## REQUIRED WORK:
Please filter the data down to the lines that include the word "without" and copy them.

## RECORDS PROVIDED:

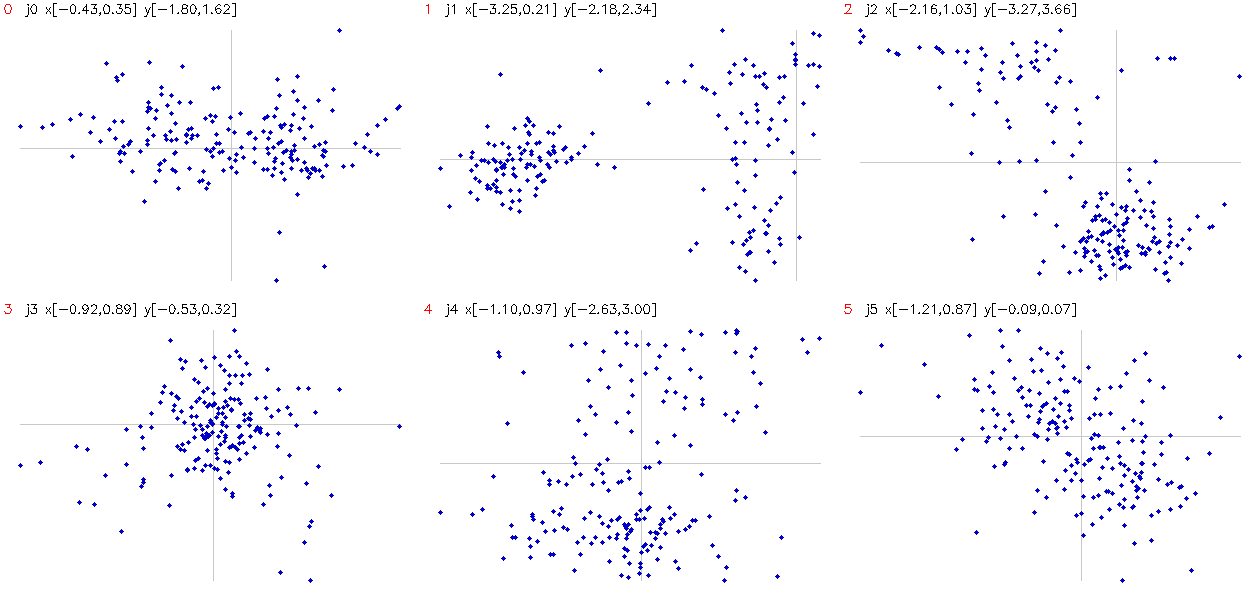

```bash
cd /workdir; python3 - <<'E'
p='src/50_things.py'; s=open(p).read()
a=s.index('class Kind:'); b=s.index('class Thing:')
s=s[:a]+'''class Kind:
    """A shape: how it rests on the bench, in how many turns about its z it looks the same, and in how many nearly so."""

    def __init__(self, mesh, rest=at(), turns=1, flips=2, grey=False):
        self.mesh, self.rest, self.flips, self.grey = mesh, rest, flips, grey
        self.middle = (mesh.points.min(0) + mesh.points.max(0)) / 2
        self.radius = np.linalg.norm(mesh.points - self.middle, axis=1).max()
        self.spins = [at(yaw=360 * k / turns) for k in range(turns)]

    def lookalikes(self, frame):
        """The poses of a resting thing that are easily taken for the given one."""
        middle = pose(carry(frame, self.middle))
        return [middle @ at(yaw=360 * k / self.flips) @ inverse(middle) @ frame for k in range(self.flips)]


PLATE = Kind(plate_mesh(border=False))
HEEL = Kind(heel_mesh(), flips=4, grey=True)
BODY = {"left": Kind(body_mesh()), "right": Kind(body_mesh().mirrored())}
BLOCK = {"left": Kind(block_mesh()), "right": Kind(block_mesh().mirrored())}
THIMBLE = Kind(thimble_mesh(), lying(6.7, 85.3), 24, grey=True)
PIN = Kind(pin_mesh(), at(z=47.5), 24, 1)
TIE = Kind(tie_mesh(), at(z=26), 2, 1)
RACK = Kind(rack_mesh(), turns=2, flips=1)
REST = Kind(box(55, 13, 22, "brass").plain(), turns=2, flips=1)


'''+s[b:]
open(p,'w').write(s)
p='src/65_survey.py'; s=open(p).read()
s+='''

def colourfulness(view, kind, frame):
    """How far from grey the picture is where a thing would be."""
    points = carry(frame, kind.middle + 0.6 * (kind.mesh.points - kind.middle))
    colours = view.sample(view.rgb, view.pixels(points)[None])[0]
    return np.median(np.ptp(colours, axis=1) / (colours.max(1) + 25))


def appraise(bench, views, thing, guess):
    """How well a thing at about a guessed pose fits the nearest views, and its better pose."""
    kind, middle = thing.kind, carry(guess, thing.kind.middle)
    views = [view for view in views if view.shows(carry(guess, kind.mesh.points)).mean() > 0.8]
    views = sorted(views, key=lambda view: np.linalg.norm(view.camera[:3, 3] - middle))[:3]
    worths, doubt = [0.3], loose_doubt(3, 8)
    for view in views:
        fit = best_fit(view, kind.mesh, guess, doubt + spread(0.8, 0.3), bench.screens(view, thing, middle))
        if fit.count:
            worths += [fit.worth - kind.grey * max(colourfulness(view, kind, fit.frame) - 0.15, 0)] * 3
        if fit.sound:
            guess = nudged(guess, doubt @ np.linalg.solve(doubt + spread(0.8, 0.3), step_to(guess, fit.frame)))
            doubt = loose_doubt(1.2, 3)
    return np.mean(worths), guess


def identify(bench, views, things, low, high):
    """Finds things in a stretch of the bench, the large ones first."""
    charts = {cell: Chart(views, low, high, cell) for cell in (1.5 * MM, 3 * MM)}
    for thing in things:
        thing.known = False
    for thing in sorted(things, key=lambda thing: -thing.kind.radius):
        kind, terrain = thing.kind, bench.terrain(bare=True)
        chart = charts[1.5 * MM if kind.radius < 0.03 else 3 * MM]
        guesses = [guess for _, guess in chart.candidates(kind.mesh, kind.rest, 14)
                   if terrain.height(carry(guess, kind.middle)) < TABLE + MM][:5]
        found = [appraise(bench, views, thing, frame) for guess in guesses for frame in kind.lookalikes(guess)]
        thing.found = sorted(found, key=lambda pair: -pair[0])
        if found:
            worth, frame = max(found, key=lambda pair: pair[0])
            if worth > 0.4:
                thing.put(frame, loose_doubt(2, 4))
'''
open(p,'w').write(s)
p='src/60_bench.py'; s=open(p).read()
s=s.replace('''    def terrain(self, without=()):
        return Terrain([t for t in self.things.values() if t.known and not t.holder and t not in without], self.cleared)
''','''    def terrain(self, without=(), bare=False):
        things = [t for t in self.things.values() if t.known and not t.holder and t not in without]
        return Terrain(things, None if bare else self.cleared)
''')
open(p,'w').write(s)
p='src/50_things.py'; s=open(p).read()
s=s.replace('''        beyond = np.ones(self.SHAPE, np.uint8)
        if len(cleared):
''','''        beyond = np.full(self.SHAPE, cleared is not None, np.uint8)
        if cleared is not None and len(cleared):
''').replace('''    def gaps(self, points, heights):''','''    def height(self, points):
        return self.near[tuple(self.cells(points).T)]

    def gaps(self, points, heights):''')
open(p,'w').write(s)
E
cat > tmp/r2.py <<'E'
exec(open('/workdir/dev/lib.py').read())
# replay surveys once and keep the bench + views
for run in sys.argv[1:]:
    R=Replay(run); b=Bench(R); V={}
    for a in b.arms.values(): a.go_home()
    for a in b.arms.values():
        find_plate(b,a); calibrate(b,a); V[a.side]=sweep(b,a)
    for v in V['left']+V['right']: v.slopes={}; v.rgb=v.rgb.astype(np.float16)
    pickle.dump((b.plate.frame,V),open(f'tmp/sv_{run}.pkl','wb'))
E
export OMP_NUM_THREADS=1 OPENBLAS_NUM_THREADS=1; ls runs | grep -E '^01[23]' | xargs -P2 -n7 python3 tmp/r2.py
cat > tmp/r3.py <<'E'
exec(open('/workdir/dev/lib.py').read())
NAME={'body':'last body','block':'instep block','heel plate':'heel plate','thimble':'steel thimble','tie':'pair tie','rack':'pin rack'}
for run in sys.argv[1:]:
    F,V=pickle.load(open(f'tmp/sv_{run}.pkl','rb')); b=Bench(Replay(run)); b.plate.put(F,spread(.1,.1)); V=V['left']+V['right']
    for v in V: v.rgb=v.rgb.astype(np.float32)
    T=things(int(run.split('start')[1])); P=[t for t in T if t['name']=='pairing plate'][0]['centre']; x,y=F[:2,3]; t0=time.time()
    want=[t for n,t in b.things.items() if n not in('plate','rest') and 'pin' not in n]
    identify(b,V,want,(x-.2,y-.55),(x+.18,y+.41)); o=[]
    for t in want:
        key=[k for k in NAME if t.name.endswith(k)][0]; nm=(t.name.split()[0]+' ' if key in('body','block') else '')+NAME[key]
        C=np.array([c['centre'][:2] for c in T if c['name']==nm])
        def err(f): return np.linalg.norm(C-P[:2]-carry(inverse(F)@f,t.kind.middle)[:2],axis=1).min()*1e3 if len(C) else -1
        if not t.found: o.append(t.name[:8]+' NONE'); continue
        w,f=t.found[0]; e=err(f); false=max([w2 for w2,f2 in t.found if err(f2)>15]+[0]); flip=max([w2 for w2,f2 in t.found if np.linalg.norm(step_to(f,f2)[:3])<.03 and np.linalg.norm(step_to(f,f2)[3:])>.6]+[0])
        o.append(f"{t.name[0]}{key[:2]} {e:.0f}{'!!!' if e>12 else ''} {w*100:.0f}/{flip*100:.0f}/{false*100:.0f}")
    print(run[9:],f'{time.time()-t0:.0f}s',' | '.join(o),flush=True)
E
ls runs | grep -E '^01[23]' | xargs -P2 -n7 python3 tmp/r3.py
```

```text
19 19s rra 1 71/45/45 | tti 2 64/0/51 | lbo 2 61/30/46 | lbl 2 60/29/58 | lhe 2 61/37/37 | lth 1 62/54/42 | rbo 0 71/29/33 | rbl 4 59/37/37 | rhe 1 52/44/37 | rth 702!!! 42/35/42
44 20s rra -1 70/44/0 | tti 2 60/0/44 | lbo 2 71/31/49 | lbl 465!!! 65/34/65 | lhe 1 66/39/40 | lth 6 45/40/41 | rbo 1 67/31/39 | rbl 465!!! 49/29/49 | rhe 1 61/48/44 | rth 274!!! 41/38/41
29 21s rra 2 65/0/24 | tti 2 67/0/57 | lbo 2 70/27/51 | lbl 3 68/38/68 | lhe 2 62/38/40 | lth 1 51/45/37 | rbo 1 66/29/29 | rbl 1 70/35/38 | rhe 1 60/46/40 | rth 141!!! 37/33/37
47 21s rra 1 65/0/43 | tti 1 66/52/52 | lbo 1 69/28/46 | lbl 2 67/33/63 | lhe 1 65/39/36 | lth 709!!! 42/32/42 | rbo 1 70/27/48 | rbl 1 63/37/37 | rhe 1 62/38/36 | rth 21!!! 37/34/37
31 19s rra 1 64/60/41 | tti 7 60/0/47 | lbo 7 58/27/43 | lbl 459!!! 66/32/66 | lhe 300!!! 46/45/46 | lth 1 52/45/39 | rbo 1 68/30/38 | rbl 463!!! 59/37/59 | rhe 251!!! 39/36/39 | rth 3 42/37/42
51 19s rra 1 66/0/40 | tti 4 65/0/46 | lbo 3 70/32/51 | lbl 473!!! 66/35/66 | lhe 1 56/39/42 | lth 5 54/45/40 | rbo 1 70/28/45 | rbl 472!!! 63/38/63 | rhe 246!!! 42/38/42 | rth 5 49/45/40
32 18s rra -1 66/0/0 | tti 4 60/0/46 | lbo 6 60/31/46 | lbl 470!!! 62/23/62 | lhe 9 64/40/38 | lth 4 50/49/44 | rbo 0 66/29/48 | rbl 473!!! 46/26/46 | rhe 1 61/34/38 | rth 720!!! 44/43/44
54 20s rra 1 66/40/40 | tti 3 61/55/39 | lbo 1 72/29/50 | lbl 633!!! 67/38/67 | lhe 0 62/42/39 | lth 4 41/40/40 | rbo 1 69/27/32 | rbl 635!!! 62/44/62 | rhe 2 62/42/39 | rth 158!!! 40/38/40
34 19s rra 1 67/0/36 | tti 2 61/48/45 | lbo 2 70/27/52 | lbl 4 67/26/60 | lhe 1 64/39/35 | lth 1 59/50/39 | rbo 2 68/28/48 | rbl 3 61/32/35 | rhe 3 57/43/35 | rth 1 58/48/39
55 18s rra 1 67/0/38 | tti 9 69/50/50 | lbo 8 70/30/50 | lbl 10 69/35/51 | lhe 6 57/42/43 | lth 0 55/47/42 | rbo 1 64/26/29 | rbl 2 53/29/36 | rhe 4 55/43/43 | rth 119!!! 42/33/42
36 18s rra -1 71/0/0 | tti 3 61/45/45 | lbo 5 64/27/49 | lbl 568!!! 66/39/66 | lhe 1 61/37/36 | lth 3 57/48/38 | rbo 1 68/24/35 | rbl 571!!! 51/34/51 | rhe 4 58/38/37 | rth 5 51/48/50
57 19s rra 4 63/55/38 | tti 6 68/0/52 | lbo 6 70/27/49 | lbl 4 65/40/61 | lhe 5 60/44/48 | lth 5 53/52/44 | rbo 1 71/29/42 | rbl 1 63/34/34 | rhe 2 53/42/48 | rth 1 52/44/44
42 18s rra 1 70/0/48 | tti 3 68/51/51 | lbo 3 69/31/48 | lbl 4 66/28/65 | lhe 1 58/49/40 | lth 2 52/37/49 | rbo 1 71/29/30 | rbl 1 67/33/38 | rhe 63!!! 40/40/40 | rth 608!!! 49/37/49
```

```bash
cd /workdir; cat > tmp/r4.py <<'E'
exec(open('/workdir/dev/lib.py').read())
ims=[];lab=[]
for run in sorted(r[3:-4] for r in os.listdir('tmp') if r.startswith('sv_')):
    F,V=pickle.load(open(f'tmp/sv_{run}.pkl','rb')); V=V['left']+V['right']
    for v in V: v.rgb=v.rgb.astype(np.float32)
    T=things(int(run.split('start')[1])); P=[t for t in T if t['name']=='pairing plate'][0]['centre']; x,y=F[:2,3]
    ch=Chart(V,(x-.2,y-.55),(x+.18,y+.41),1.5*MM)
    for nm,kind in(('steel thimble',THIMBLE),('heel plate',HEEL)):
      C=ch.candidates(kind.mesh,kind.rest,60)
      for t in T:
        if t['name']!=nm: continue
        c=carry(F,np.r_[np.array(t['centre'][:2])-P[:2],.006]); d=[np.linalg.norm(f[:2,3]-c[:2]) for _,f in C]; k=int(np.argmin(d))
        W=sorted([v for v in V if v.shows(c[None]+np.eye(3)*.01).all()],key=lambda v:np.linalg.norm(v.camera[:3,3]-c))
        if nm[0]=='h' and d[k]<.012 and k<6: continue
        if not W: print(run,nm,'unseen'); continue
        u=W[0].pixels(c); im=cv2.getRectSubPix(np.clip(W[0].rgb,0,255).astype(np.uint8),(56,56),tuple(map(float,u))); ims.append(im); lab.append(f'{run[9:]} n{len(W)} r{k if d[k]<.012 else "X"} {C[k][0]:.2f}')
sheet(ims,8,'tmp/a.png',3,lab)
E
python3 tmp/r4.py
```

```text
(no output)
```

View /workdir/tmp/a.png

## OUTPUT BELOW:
s=s.replace('''    def terrain(self, without=()):
        return Terrain([t for t in self.things.values() if t.known and not t.holder and t not in without], self.cleared)
''','''    def terrain(self, without=(), bare=False):
        things = [t for t in self.things.values() if t.known and not t.holder and t not in without]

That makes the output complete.